One step of solve this is :

I dont understand, why $x+3\neq1$ ? We solve it with function domain help. If $\log_3(1)^2$ this may exist but not true, and if $x+3\neq2$ may exist but not true. If $\log_{1}(x+2)$ then $(x+2)^0$ is true.

Answer 1

The base of a logarithm cannot be $1$. So, assuming $$\log_ax$$ is a function of both $a$ and $x$, the domain is $x > 0$ and $a > 0, a\ne 1$.

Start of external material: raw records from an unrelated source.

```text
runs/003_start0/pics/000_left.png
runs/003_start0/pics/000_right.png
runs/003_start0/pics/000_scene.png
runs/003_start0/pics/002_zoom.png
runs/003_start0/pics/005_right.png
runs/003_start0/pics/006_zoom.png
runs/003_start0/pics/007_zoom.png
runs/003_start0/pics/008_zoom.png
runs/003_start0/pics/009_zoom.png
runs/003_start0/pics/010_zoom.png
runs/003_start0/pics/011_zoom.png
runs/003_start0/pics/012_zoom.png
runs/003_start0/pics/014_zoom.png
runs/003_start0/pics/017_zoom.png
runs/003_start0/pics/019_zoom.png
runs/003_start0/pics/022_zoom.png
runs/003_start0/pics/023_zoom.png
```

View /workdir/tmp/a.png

For more details, check this out.

Answer 2

Recall that if $a^b = c$, then $\log_a c = b$ and vice versa. So if $\log_{x+3} (x+2)$ was defined and equalled $u$, there would be some $u$ where $(x+3)^u = (x+2)$, which is absurd.

Alternatively, by the change of base formula, it would equal $\frac{\log(x+2)}{\log (x+3)}$, where $\log(x+3) \ne 0$ to avoid division by $0$, and raising both sides to the power of the given base, $x+3 \ne 1$.

Answer 3

According to the Logarithm definition the defining relation between exponentiation and logarithm is:

${\displaystyle \log _{b}(x)=y\ }$ exactly if ${\displaystyle \ b^{y}=x\ } and {\displaystyle \ x>0}$ and ${\displaystyle \ b\neq 1}$

Thus base can't be $1$.

However if $x+3=1$ then

the part in rectangle in above picture in that the base will become $1$ which contradicts the definition. Thus $a+3$ is not equal to $1$.